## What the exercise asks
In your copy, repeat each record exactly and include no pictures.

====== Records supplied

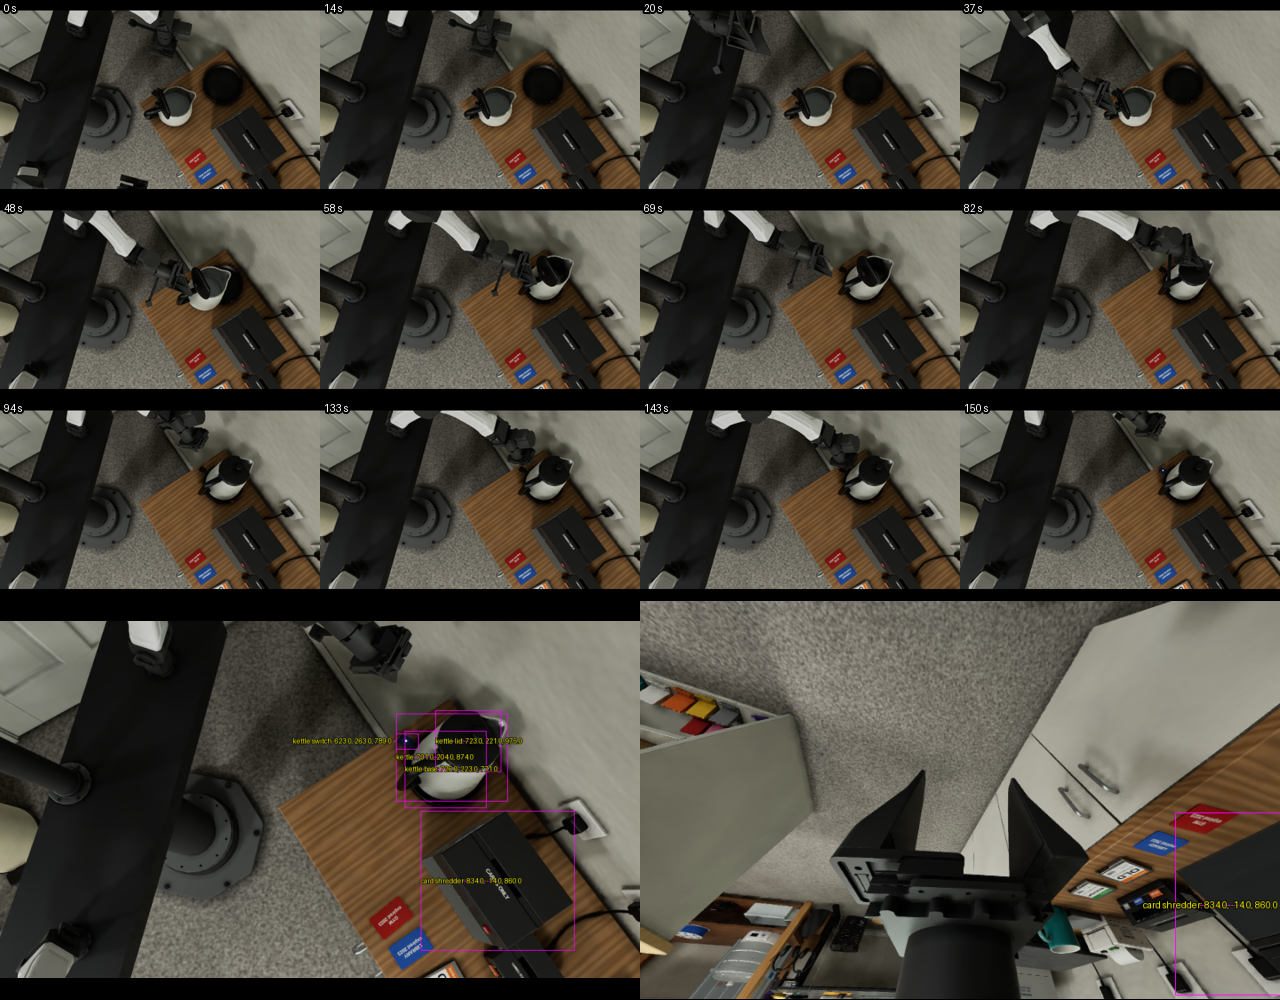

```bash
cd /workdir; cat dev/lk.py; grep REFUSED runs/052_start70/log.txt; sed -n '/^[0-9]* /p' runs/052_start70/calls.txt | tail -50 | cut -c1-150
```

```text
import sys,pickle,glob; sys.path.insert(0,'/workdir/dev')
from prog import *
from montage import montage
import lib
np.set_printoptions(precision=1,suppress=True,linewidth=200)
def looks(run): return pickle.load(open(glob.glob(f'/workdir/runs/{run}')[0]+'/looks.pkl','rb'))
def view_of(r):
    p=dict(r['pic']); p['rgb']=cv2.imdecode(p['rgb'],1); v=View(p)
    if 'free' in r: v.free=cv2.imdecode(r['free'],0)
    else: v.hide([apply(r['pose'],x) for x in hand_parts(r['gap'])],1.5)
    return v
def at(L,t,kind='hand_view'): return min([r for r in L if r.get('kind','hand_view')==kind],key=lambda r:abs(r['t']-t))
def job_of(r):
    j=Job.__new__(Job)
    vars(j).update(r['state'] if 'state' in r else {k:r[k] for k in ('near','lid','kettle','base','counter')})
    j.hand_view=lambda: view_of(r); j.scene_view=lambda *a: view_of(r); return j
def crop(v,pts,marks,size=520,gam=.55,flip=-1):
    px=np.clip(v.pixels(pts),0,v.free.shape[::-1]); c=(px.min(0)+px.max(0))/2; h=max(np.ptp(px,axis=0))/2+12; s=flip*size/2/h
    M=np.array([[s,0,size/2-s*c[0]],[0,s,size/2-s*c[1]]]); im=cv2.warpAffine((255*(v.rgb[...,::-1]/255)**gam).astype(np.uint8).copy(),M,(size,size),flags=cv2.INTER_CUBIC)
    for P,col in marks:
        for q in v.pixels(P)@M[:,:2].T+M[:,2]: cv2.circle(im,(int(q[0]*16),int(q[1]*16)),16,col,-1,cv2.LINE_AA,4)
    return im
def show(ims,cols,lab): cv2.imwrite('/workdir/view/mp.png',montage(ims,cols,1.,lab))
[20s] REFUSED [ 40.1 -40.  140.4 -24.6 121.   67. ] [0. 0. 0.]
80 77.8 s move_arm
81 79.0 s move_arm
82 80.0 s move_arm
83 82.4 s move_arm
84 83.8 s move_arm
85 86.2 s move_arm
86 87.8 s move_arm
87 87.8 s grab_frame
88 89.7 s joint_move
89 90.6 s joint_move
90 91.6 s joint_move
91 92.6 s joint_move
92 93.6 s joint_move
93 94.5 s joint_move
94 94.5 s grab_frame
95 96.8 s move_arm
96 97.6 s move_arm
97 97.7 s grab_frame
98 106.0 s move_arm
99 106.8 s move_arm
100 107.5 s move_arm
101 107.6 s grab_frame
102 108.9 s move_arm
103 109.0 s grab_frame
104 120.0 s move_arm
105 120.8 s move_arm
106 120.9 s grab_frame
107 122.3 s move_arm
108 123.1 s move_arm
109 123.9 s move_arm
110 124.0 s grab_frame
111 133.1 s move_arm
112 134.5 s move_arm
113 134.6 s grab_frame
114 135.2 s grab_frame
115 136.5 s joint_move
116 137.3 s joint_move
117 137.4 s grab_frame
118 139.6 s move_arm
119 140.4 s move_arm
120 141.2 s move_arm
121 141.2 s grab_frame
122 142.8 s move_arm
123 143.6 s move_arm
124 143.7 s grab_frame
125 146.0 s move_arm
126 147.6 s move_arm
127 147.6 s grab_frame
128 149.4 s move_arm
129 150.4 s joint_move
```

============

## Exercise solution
```bash
cd /workdir; cat dev/lk.py; grep REFUSED runs/052_start70/log.txt; sed -n '/^[0-9]* /p' runs/052_start70/calls.txt | tail -50 | cut -c1-150
```

```text
import sys,pickle,glob; sys.path.insert(0,'/workdir/dev')
from prog import *
from montage import montage
import lib
np.set_printoptions(precision=1,suppress=True,linewidth=200)
def looks(run): return pickle.load(open(glob.glob(f'/workdir/runs/{run}')[0]+'/looks.pkl','rb'))
def view_of(r):
    p=dict(r['pic']); p['rgb']=cv2.imdecode(p['rgb'],1); v=View(p)
    if 'free' in r: v.free=cv2.imdecode(r['free'],0)
    else: v.hide([apply(r['pose'],x) for x in hand_parts(r['gap'])],1.5)
    return v
def at(L,t,kind='hand_view'): return min([r for r in L if r.get('kind','hand_view')==kind],key=lambda r:abs(r['t']-t))
def job_of(r):
    j=Job.__new__(Job)
    vars(j).update(r['state'] if 'state' in r else {k:r[k] for k in ('near','lid','kettle','base','counter')})
    j.hand_view=lambda: view_of(r); j.scene_view=lambda *a: view_of(r); return j
def crop(v,pts,marks,size=520,gam=.55,flip=-1):
    px=np.clip(v.pixels(pts),0,v.free.shape[::-1]); c=(px.min(0)+px.max(0))/2; h=max(np.ptp(px,axis=0))/2+12; s=flip*size/2/h
    M=np.array([[s,0,size/2-s*c[0]],[0,s,size/2-s*c[1]]]); im=cv2.warpAffine((255*(v.rgb[...,::-1]/255)**gam).astype(np.uint8).copy(),M,(size,size),flags=cv2.INTER_CUBIC)
    for P,col in marks:
        for q in v.pixels(P)@M[:,:2].T+M[:,2]: cv2.circle(im,(int(q[0]*16),int(q[1]*16)),16,col,-1,cv2.LINE_AA,4)
    return im
def show(ims,cols,lab): cv2.imwrite('/workdir/view/mp.png',montage(ims,cols,1.,lab))
[20s] REFUSED [ 40.1 -40.  140.4 -24.6 121.   67. ] [0. 0. 0.]
80 77.8 s move_arm
81 79.0 s move_arm
82 80.0 s move_arm
83 82.4 s move_arm
84 83.8 s move_arm
85 86.2 s move_arm
86 87.8 s move_arm
87 87.8 s grab_frame
88 89.7 s joint_move
89 90.6 s joint_move
90 91.6 s joint_move
91 92.6 s joint_move
92 93.6 s joint_move
93 94.5 s joint_move
94 94.5 s grab_frame
95 96.8 s move_arm
96 97.6 s move_arm
97 97.7 s grab_frame
98 106.0 s move_arm
99 106.8 s move_arm
100 107.5 s move_arm
101 107.6 s grab_frame
102 108.9 s move_arm
103 109.0 s grab_frame
104 120.0 s move_arm
105 120.8 s move_arm
106 120.9 s grab_frame
107 122.3 s move_arm
108 123.1 s move_arm
109 123.9 s move_arm
110 124.0 s grab_frame
111 133.1 s move_arm
112 134.5 s move_arm
113 134.6 s grab_frame
114 135.2 s grab_frame
115 136.5 s joint_move
116 137.3 s joint_move
117 137.4 s grab_frame
118 139.6 s move_arm
119 140.4 s move_arm
120 141.2 s move_arm
121 141.2 s grab_frame
122 142.8 s move_arm
123 143.6 s move_arm
124 143.7 s grab_frame
125 146.0 s move_arm
126 147.6 s move_arm
127 147.6 s grab_frame
128 149.4 s move_arm
129 150.4 s joint_move
```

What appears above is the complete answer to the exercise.